Friday, May 21, 2010

groped yourself lately?

yah i asked? grab them bewbs and feel yourself up...thoroughly!!!!

i figured it'd be just as easy to post a fair-warning here to direct my new twitter followers toward, so come wednesday, there's no huge shocker from my knockers.

every wed, i participate w/ an awesome group of people on twitter who pass along the #boobiewed message. @boobiewed was created by @honey_is_evil & @shimmer418, two of the most wonderful women on twitter. they are driven to pass on a beautifully motivated message. and that message is simple.
don't forget to do your self-(breast)exams.
and in delivering this message, we have a lil fun. our avi's sport boobies...some people are bold enough to show their own breasties (mostly cleavage, but hey, don't judge). some portray animated mammories. some find tata's on the web & show them. but it's a "shock & awe" way to draw attention to the cause. we have people who support us who are fighters, survivors, friends & loved ones of those fighting & surviving, and we have friends & loved ones of those lost...there's not ONE person who helps spread the #boobiewed luv that hasn't been touched in some way by cancer.

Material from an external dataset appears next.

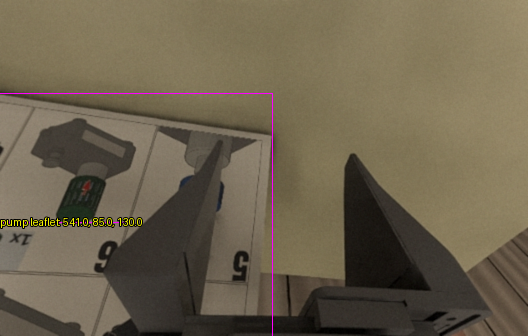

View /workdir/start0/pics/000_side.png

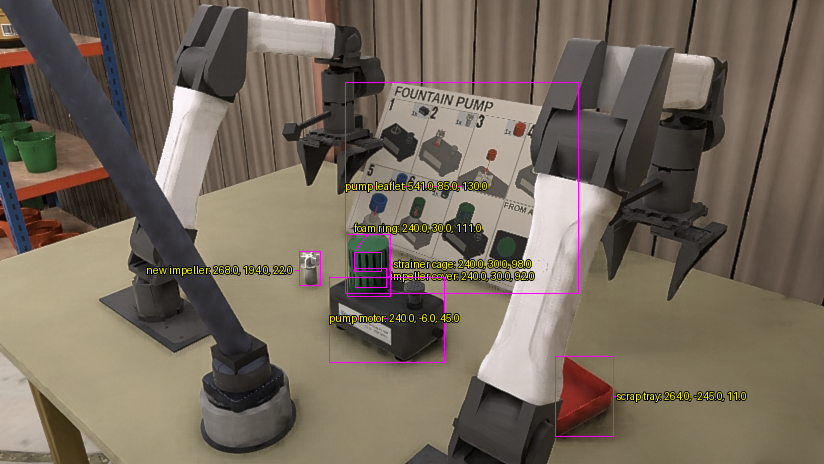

(by request, graphic provided by (& gifted to @boobiewed) by my lovely friend Liz ~ click to link directly to @boobiewed's website)

of course we do have some haters. we have some people who accuse us of being porn pushers. It's a small minority of people who don't understand nor do they want to. And they're entitled their opinions and i, of course, remind them of the option to unfollow me or block me if they wish. respectively, of course. i won't push my views (of boobs or about boobs) on to them unwillingly.

but every week the message is the same. EVERYONE, SELF EXAM!!!! early detection **is** our best defense. Fact is that breast cancer doesn't care if you're male or female...young or old. it doesn't care if you're rich or poor, it doesn't care about your race or your religion. It's an equal opportunist & will attempt to take your life...regardless of who you are...

so please remember to self exam. if you need direction on how to correctly "touch yourself", the boobie wednesday blog offers a great instructional. click here.

feel yourself up now...it can save your life!

oh & if you haven't seen the pink glove dance, you're missing out.

Friday, May 14, 2010

much ado about nothing...

wow. i can't believe it's been 3 mths since i updated. actually i am not so shocked by that. seriously. i talk it in spurts. in my defense, not that i need a defense, but anyway, in these last few mths i've moved myself, helped move my sister & now (hopefully) real life is settling down a lil bit and i can become a bit of a post whore again.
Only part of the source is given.